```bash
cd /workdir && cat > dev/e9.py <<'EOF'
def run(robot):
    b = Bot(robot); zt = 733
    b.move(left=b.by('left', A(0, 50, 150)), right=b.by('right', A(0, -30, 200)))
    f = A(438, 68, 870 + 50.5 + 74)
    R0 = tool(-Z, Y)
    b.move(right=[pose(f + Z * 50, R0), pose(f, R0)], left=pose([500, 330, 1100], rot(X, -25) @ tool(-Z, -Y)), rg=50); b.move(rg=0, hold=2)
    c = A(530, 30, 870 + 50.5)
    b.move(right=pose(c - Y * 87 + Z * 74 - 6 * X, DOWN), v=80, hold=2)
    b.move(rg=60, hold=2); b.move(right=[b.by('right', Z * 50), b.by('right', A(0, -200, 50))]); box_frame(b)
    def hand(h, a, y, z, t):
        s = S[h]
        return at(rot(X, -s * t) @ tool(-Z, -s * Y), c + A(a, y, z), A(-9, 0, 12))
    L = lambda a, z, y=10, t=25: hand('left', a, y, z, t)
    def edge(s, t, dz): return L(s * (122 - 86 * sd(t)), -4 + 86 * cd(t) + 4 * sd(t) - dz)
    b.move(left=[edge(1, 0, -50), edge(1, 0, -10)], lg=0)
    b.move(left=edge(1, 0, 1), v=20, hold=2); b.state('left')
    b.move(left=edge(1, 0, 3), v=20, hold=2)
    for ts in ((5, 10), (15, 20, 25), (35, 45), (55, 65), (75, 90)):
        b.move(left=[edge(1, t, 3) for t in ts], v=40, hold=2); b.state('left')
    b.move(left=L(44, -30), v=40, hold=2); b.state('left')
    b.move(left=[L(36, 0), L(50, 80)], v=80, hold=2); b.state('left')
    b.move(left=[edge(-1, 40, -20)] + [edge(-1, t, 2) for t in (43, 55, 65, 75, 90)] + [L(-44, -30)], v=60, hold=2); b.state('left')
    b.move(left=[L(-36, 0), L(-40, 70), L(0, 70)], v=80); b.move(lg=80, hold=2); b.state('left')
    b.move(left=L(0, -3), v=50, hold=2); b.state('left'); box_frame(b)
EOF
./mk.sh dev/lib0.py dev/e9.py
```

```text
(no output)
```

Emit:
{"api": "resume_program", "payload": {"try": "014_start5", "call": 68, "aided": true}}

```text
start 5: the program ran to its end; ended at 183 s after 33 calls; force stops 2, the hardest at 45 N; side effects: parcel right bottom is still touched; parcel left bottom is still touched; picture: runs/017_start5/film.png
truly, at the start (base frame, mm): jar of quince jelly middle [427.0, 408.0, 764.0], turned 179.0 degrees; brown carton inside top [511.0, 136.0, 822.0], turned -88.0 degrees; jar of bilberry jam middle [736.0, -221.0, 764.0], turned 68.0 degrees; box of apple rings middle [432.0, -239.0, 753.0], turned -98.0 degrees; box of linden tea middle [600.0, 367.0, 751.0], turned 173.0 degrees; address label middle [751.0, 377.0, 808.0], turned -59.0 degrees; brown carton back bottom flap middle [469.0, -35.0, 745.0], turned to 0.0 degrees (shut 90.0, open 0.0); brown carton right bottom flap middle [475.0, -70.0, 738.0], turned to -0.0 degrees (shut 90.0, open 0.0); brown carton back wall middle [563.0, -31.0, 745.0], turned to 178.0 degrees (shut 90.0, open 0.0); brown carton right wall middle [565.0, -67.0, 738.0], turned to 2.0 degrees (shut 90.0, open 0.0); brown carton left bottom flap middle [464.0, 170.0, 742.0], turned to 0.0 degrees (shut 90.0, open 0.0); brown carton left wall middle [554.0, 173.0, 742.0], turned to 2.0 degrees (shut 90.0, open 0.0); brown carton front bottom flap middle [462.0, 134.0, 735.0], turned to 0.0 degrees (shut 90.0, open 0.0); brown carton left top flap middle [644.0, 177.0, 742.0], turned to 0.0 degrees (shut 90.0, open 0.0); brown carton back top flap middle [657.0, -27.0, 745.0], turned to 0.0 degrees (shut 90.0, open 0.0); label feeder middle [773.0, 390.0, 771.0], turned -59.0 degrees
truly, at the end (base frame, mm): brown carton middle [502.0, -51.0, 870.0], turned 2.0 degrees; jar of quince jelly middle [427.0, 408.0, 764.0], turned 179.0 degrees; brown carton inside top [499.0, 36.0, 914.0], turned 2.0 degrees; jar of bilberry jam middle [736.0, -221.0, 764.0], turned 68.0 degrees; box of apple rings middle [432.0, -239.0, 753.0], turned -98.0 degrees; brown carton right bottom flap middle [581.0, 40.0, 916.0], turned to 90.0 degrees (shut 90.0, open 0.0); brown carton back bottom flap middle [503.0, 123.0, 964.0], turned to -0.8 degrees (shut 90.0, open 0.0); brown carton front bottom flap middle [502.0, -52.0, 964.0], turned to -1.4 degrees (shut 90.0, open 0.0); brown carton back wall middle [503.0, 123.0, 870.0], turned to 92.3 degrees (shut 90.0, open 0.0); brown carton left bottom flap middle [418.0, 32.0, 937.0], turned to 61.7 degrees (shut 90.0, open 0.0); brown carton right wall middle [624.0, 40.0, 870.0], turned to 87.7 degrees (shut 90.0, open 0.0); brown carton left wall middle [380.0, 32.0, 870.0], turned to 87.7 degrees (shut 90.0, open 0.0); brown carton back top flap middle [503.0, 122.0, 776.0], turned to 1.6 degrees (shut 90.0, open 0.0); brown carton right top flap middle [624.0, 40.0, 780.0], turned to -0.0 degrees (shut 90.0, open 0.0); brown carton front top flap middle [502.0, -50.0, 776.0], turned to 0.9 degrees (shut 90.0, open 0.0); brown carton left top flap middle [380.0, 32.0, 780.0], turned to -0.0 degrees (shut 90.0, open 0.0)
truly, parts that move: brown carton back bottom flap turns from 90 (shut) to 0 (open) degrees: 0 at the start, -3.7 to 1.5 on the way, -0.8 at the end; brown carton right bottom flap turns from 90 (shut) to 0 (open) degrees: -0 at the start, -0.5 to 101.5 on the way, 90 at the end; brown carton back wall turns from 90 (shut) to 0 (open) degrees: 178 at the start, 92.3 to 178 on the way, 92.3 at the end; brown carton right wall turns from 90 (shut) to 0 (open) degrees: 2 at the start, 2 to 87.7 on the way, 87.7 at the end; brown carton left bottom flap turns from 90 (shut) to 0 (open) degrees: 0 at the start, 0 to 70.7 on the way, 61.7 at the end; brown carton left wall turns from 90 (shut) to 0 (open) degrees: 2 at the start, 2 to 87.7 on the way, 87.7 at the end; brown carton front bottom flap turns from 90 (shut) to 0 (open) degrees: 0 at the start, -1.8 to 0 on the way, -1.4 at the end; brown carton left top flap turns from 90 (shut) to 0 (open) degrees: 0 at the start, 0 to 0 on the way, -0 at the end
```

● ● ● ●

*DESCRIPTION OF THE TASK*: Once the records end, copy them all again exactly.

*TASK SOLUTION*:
```bash
cd /workdir && cat > dev/e9.py <<'EOF'
def run(robot):
    b = Bot(robot); zt = 733
    b.move(left=b.by('left', A(0, 50, 150)), right=b.by('right', A(0, -30, 200)))
    f = A(438, 68, 870 + 50.5 + 74)
    R0 = tool(-Z, Y)
    b.move(right=[pose(f + Z * 50, R0), pose(f, R0)], left=pose([500, 330, 1100], rot(X, -25) @ tool(-Z, -Y)), rg=50); b.move(rg=0, hold=2)
    c = A(530, 30, 870 + 50.5)
    b.move(right=pose(c - Y * 87 + Z * 74 - 6 * X, DOWN), v=80, hold=2)
    b.move(rg=60, hold=2); b.move(right=[b.by('right', Z * 50), b.by('right', A(0, -200, 50))]); box_frame(b)
    def hand(h, a, y, z, t):
        s = S[h]
        return at(rot(X, -s * t) @ tool(-Z, -s * Y), c + A(a, y, z), A(-9, 0, 12))
    L = lambda a, z, y=10, t=25: hand('left', a, y, z, t)
    def edge(s, t, dz): return L(s * (122 - 86 * sd(t)), -4 + 86 * cd(t) + 4 * sd(t) - dz)
    b.move(left=[edge(1, 0, -50), edge(1, 0, -10)], lg=0)
    b.move(left=edge(1, 0, 1), v=20, hold=2); b.state('left')
    b.move(left=edge(1, 0, 3), v=20, hold=2)
    for ts in ((5, 10), (15, 20, 25), (35, 45), (55, 65), (75, 90)):
        b.move(left=[edge(1, t, 3) for t in ts], v=40, hold=2); b.state('left')
    b.move(left=L(44, -30), v=40, hold=2); b.state('left')
    b.move(left=[L(36, 0), L(50, 80)], v=80, hold=2); b.state('left')
    b.move(left=[edge(-1, 40, -20)] + [edge(-1, t, 2) for t in (43, 55, 65, 75, 90)] + [L(-44, -30)], v=60, hold=2); b.state('left')
    b.move(left=[L(-36, 0), L(-40, 70), L(0, 70)], v=80); b.move(lg=80, hold=2); b.state('left')
    b.move(left=L(0, -3), v=50, hold=2); b.state('left'); box_frame(b)
EOF
./mk.sh dev/lib0.py dev/e9.py
```

```text
(no output)
```

Emit:
{"api": "resume_program", "payload": {"try": "014_start5", "call": 68, "aided": true}}

```text
start 5: the program ran to its end; ended at 183 s after 33 calls; force stops 2, the hardest at 45 N; side effects: parcel right bottom is still touched; parcel left bottom is still touched; picture: runs/017_start5/film.png
truly, at the start (base frame, mm): jar of quince jelly middle [427.0, 408.0, 764.0], turned 179.0 degrees; brown carton inside top [511.0, 136.0, 822.0], turned -88.0 degrees; jar of bilberry jam middle [736.0, -221.0, 764.0], turned 68.0 degrees; box of apple rings middle [432.0, -239.0, 753.0], turned -98.0 degrees; box of linden tea middle [600.0, 367.0, 751.0], turned 173.0 degrees; address label middle [751.0, 377.0, 808.0], turned -59.0 degrees; brown carton back bottom flap middle [469.0, -35.0, 745.0], turned to 0.0 degrees (shut 90.0, open 0.0); brown carton right bottom flap middle [475.0, -70.0, 738.0], turned to -0.0 degrees (shut 90.0, open 0.0); brown carton back wall middle [563.0, -31.0, 745.0], turned to 178.0 degrees (shut 90.0, open 0.0); brown carton right wall middle [565.0, -67.0, 738.0], turned to 2.0 degrees (shut 90.0, open 0.0); brown carton left bottom flap middle [464.0, 170.0, 742.0], turned to 0.0 degrees (shut 90.0, open 0.0); brown carton left wall middle [554.0, 173.0, 742.0], turned to 2.0 degrees (shut 90.0, open 0.0); brown carton front bottom flap middle [462.0, 134.0, 735.0], turned to 0.0 degrees (shut 90.0, open 0.0); brown carton left top flap middle [644.0, 177.0, 742.0], turned to 0.0 degrees (shut 90.0, open 0.0); brown carton back top flap middle [657.0, -27.0, 745.0], turned to 0.0 degrees (shut 90.0, open 0.0); label feeder middle [773.0, 390.0, 771.0], turned -59.0 degrees
truly, at the end (base frame, mm): brown carton middle [502.0, -51.0, 870.0], turned 2.0 degrees; jar of quince jelly middle [427.0, 408.0, 764.0], turned 179.0 degrees; brown carton inside top [499.0, 36.0, 914.0], turned 2.0 degrees; jar of bilberry jam middle [736.0, -221.0, 764.0], turned 68.0 degrees; box of apple rings middle [432.0, -239.0, 753.0], turned -98.0 degrees; brown carton right bottom flap middle [581.0, 40.0, 916.0], turned to 90.0 degrees (shut 90.0, open 0.0); brown carton back bottom flap middle [503.0, 123.0, 964.0], turned to -0.8 degrees (shut 90.0, open 0.0); brown carton front bottom flap middle [502.0, -52.0, 964.0], turned to -1.4 degrees (shut 90.0, open 0.0); brown carton back wall middle [503.0, 123.0, 870.0], turned to 92.3 degrees (shut 90.0, open 0.0); brown carton left bottom flap middle [418.0, 32.0, 937.0], turned to 61.7 degrees (shut 90.0, open 0.0); brown carton right wall middle [624.0, 40.0, 870.0], turned to 87.7 degrees (shut 90.0, open 0.0); brown carton left wall middle [380.0, 32.0, 870.0], turned to 87.7 degrees (shut 90.0, open 0.0); brown carton back top flap middle [503.0, 122.0, 776.0], turned to 1.6 degrees (shut 90.0, open 0.0); brown carton right top flap middle [624.0, 40.0, 780.0], turned to -0.0 degrees (shut 90.0, open 0.0); brown carton front top flap middle [502.0, -50.0, 776.0], turned to 0.9 degrees (shut 90.0, open 0.0); brown carton left top flap middle [380.0, 32.0, 780.0], turned to -0.0 degrees (shut 90.0, open 0.0)
truly, parts that move: brown carton back bottom flap turns from 90 (shut) to 0 (open) degrees: 0 at the start, -3.7 to 1.5 on the way, -0.8 at the end; brown carton right bottom flap turns from 90 (shut) to 0 (open) degrees: -0 at the start, -0.5 to 101.5 on the way, 90 at the end; brown carton back wall turns from 90 (shut) to 0 (open) degrees: 178 at the start, 92.3 to 178 on the way, 92.3 at the end; brown carton right wall turns from 90 (shut) to 0 (open) degrees: 2 at the start, 2 to 87.7 on the way, 87.7 at the end; brown carton left bottom flap turns from 90 (shut) to 0 (open) degrees: 0 at the start, 0 to 70.7 on the way, 61.7 at the end; brown carton left wall turns from 90 (shut) to 0 (open) degrees: 2 at the start, 2 to 87.7 on the way, 87.7 at the end; brown carton front bottom flap turns from 90 (shut) to 0 (open) degrees: 0 at the start, -1.8 to 0 on the way, -1.4 at the end; brown carton left top flap turns from 90 (shut) to 0 (open) degrees: 0 at the start, 0 to 0 on the way, -0 at the end
```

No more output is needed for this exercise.